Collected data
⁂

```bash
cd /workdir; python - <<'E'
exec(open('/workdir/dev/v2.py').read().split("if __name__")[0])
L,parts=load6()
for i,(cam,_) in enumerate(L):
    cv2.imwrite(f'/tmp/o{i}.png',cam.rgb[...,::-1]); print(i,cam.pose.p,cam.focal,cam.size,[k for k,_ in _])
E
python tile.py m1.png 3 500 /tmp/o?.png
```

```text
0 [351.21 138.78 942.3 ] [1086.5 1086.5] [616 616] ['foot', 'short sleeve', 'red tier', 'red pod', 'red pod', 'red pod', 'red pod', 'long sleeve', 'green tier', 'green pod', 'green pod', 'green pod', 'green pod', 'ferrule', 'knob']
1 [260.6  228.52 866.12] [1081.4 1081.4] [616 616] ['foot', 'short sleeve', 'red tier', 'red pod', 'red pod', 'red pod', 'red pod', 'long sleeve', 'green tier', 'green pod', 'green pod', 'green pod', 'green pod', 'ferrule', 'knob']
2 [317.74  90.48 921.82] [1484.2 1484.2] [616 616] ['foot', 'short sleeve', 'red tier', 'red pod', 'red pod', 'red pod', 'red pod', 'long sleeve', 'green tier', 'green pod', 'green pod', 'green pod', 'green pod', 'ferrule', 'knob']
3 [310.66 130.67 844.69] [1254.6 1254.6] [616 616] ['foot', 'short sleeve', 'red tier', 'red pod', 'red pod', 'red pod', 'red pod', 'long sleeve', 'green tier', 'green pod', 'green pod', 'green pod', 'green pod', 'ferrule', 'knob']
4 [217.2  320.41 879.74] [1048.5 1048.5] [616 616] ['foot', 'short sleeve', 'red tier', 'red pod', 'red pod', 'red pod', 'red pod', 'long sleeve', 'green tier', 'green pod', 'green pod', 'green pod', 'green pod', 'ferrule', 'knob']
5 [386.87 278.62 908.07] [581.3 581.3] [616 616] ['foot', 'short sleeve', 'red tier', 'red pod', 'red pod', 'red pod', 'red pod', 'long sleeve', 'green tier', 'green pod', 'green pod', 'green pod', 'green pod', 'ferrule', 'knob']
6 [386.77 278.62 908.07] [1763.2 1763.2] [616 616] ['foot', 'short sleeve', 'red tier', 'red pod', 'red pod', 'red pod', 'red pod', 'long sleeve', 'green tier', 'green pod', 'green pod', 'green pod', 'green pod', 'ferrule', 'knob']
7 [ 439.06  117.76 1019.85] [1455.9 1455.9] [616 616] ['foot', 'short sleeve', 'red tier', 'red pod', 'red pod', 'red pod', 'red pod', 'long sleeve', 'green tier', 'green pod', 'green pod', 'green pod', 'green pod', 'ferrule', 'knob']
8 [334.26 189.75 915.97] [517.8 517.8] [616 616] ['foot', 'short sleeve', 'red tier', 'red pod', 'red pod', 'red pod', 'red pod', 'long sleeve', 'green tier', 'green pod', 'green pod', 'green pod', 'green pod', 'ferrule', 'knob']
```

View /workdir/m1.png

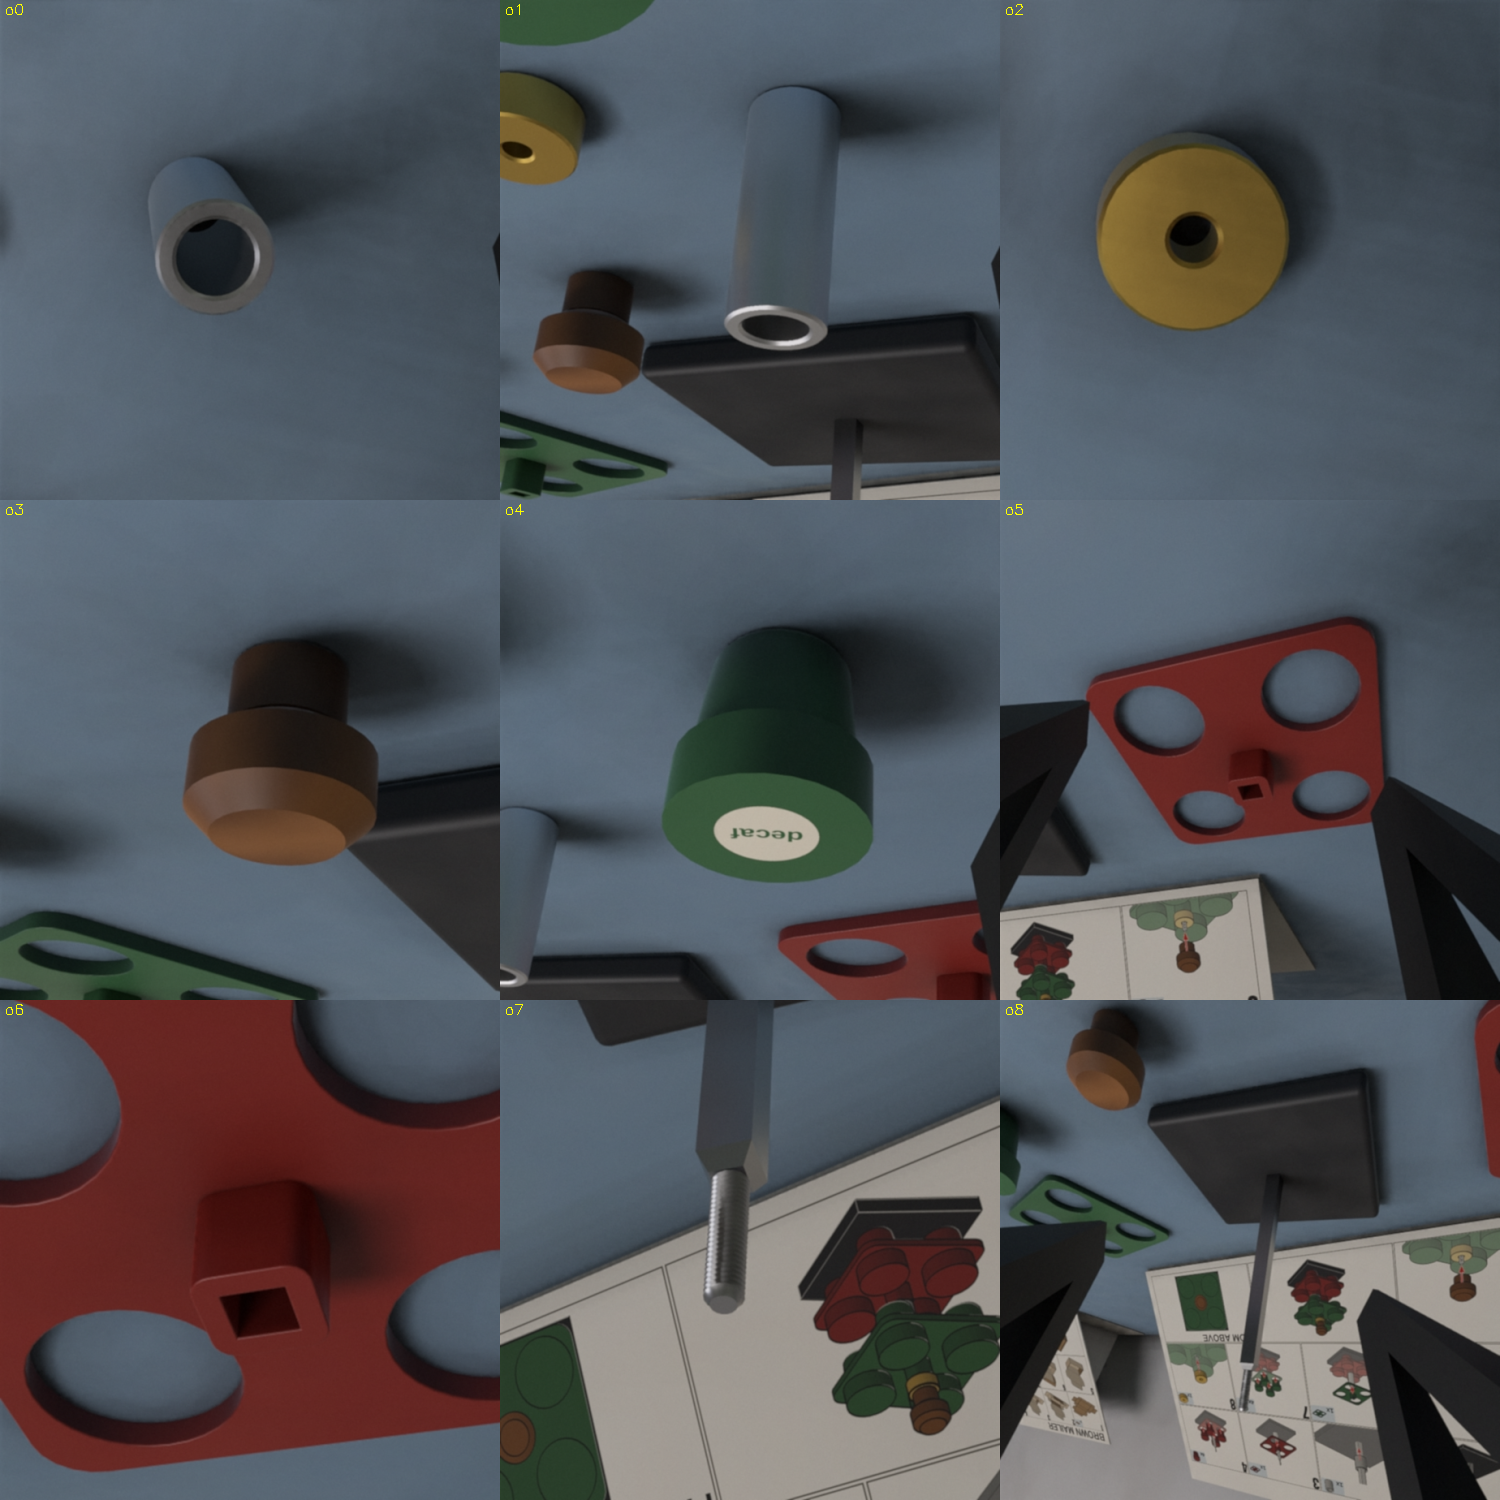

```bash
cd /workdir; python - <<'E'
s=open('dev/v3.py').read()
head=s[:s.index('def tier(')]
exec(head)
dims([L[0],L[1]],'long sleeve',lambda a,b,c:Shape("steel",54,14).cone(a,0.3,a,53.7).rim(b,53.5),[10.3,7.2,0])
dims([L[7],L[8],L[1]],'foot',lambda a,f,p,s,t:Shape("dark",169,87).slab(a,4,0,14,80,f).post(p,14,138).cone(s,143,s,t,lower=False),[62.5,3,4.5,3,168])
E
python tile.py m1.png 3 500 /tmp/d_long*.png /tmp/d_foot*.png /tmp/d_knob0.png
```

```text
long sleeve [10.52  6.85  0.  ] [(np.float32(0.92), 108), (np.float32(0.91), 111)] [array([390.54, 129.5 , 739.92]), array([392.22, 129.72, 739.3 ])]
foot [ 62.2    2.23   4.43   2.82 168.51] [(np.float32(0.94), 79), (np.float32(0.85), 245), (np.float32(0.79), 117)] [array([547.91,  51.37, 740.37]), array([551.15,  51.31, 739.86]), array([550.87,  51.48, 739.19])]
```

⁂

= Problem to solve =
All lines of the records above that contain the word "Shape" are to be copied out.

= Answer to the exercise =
dims([L[0],L[1]],'long sleeve',lambda a,b,c:Shape("steel",54,14).cone(a,0.3,a,53.7).rim(b,53.5),[10.3,7.2,0])
dims([L[7],L[8],L[1]],'foot',lambda a,f,p,s,t:Shape("dark",169,87).slab(a,4,0,14,80,f).post(p,14,138).cone(s,143,s,t,lower=False),[62.5,3,4.5,3,168])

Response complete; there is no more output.